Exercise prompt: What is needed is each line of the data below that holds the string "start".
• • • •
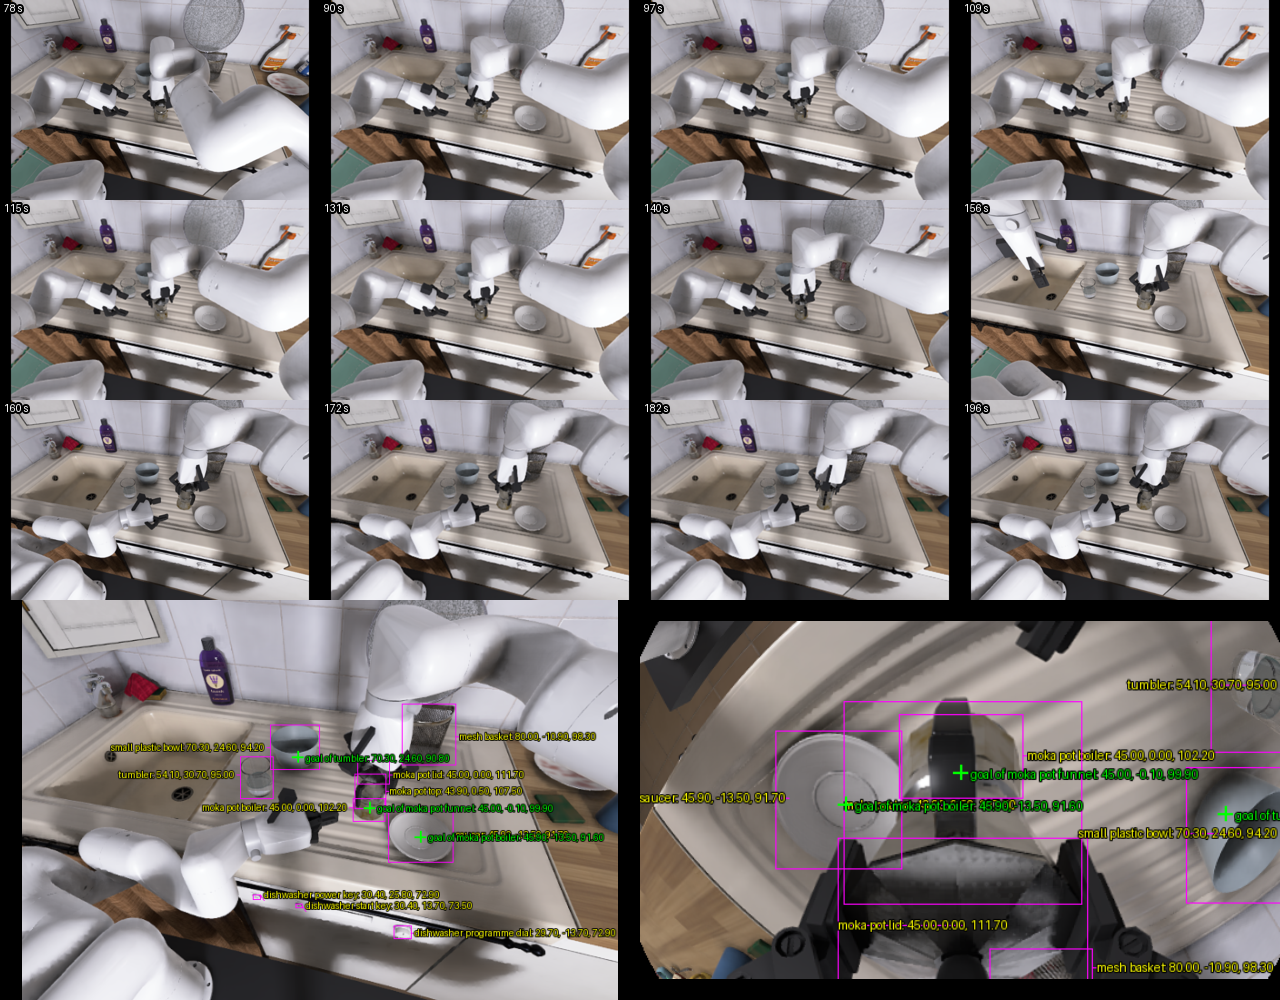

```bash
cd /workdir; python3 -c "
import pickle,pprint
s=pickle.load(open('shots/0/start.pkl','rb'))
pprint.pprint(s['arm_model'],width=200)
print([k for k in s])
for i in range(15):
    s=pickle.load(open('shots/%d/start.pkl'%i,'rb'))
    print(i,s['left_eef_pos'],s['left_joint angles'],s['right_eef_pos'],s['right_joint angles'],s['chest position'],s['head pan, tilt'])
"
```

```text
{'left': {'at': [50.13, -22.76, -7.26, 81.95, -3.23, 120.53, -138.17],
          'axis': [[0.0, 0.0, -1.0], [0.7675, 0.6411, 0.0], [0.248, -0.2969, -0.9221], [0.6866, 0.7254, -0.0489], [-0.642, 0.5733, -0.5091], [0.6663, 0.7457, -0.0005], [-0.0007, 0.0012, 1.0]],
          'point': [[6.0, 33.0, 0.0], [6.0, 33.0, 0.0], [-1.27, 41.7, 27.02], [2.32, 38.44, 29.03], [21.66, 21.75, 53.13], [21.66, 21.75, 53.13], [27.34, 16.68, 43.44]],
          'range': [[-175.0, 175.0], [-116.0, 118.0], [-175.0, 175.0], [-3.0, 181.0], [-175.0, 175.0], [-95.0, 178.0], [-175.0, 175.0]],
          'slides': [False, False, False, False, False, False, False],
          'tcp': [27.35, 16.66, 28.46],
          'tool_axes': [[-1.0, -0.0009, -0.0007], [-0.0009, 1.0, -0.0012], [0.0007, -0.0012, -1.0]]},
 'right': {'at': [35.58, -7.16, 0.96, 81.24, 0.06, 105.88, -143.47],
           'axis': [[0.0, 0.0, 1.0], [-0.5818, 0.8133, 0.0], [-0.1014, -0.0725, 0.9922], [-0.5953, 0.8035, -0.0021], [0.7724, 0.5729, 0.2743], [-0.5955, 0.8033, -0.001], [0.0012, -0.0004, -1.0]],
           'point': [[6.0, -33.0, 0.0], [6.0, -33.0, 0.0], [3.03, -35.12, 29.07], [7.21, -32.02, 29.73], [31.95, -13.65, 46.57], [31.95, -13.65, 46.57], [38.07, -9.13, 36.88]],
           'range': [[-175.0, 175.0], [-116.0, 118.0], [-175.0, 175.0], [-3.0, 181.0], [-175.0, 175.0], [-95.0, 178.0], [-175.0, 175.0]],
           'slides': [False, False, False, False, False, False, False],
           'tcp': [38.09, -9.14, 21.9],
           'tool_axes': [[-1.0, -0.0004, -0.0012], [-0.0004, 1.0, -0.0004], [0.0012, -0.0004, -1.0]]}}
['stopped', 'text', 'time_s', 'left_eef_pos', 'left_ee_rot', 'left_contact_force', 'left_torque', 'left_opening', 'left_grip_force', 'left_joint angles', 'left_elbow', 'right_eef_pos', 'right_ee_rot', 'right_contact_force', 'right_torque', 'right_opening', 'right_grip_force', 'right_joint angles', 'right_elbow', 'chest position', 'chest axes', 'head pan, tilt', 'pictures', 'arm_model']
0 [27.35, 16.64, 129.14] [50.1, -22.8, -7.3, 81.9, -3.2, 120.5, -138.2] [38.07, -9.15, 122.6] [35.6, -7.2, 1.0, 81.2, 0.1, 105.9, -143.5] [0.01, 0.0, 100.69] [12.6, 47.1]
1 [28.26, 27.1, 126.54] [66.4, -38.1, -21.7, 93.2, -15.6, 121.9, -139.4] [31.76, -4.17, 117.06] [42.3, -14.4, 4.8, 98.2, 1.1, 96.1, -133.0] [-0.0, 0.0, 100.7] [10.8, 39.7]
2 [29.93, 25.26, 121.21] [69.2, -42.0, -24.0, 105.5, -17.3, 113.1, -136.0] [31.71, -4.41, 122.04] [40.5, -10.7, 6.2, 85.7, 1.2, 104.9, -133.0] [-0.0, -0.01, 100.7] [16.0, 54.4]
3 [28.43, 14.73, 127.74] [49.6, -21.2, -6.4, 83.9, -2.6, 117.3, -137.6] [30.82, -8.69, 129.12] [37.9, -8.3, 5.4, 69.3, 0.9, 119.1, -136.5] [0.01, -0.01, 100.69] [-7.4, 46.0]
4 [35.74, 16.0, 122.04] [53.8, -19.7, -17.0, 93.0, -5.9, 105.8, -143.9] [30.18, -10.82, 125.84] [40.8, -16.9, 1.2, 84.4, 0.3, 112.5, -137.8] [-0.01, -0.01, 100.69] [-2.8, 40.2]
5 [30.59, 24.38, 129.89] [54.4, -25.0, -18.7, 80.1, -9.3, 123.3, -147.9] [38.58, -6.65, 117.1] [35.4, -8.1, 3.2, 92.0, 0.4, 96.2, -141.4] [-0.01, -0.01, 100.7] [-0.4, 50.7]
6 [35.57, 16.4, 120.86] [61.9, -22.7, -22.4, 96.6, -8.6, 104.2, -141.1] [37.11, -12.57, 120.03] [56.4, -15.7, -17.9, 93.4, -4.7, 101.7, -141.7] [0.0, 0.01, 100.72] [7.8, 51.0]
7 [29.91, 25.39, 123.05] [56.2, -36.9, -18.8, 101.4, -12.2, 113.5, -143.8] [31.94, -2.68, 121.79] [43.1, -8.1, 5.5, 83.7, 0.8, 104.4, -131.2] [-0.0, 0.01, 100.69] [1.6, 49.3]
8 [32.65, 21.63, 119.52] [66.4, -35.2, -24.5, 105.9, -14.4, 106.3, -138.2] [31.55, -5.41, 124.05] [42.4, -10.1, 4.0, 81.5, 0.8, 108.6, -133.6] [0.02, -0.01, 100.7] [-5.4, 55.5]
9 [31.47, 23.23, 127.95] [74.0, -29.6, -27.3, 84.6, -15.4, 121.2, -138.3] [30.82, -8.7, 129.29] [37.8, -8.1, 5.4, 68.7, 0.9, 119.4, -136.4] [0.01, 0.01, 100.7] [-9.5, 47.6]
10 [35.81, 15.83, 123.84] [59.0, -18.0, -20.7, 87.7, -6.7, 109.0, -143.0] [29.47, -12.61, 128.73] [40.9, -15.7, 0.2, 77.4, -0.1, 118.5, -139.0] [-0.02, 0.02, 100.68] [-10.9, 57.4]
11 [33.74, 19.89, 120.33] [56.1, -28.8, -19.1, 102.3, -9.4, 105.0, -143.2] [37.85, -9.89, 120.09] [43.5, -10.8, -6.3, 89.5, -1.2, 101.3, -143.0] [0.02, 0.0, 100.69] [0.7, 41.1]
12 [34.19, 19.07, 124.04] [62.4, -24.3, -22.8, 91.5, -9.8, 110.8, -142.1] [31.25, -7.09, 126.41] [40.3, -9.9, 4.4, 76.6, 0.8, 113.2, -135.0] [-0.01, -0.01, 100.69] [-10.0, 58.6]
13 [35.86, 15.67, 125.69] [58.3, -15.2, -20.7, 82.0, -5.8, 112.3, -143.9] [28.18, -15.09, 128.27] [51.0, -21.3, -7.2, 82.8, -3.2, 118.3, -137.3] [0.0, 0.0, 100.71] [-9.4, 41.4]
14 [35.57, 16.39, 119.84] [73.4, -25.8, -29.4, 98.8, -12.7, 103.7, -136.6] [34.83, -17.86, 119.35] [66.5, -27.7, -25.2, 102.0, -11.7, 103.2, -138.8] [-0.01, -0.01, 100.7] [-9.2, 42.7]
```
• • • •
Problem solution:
s=pickle.load(open('shots/0/start.pkl','rb'))
    s=pickle.load(open('shots/%d/start.pkl'%i,'rb'))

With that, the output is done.